Fortemente atrelado à exploração sexual, ao comércio de órgãos, à adoção ilegal, à pornografia infantil, às formas ilegais de imigração com vistas à exploração do trabalho em condições análogas à escravidão, ao contrabando de mercadorias e armas, e ao comércio de drogas, o tráfico de seres humanos vitimiza, por ano, em torno de 2,5 milhões de pessoas em todo o mundo. No Brasil, segundo estimativas do Escritório das Nações Unidas sobre Drogas e Crime (UNODC), uma média de 100 mil pessoas são deslocadas para outros territórios, obrigadas ou enganadas.

Por ano, cerca de 2,5 milhões de  pessoas são deslocadas para outros territórios, obrigadas ou enganadas
Por ano, cerca de 2,5 milhões de pessoas são deslocadas para outros territórios, obrigadas ou enganadas

A questão do tráfico de pessoas é tão séria que o Senado criou uma CPI e integra a agenda do Executivo para formulação do II Plano Nacional de Enfrentamento ao Tráfico de Pessoas, em discussão desde junho pelo Grupo de Trabalho Interministerial, formado por 21 representantes do Executivo, entre autarquias, ministérios e secretarias, sob coordenação da Secretaria Nacional de Justiça (SNJ) do Ministério da Justiça (MJ).

Proposta pela senadora Marinor Brito (PSOL-PA), a comissão vai investigar uma suposta máfia que, segundo o requerimento da CPI, movimenta todos os anos cerca de US$ 30 bilhões anuais. “O tráfico de pessoas é uma das atividades ilegais mais lucrativas do mundo.
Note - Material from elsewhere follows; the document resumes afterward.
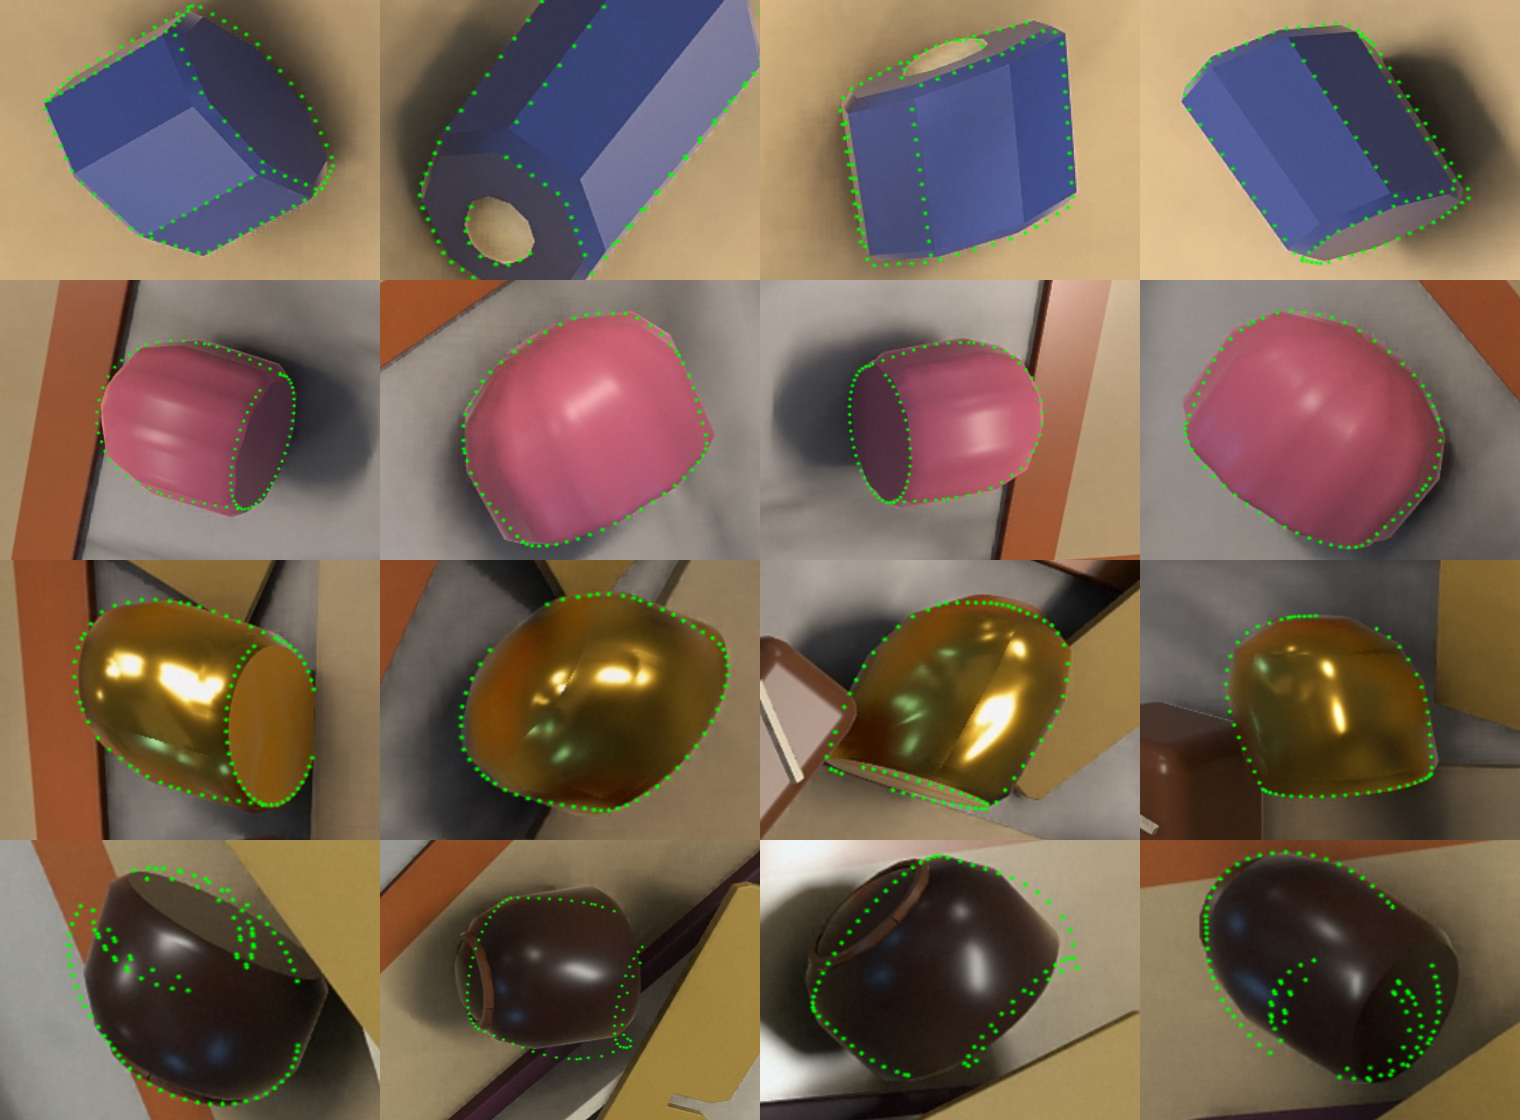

Essa rede criminosa envolve violações a direitos humanos, exploração de mão de obra escrava, exploração sexual comercial e até tráfico de órgãos”, justifica a senadora no requerimento de abertura da CPI.

A população pode participar elaborando propostas para o novo plano.  A SNJ lançou no dia 28 de julho o Guia de Participação com orientações, regras para contribuições e um breve resumo sobre as conquistas do primeiro plano.

A formulação do documento deve se estender pelo menos até setembro.  “O objetivo é reunir organizações, vítimas, famílias e qualquer outro ator social que queira encaminhar propostas para o Plano”, informou a diretora do Departamento de Justiça,  Classificação e Títulos da Secretaria Nacional de Justiça (SNJ) do Ministério da Justiça (MJ), Fernanda dos Anjos.  O novo plano visará o enfrentamento ao tráfico de estrangeiros para o Brasil e o tráfico interestadual, inclusive definindo estratégias de atuação em vista de eventos como a Copa do Mundo de 2014 e os Jogos Olímpicos.

Mais frequente em países em desenvolvimento, onde há pessoas vivendo em extrema pobreza e com baixa escolaridade, o crime também se relaciona a questões de gênero e raça. Segundo o UNODC, trata-se de um crime que afeta principalmente mulheres e meninas, subjugadas e submetidas à exploração sexual, que representa 79% dos casos. As mulheres são 66% do universo de vítimas; entre elas 13% têm menos de 18 anos.

Porém, ressalta a Organização Internacional do Trabalho – OIT, é equivocado apontar a pobreza como causa exclusiva do tráfico de pessoas. Para ela, a pobreza é apenas um dos fatores circunstanciais que favorecem o tráfico. As raízes do problema encontram-se muito mais nas forças que permitem a existência da demanda pela exploração de seres humanos do que nas características das vítimas. Essa demanda vem de três diferentes grupos: os traficantes – que são atraídos pela perspectiva de lucros milionários -, os empregadores inescrupulosos que querem tirar proveito de mão-de-obra aviltada e, por fim, os consumidores do trabalho produzido pelas vítimas.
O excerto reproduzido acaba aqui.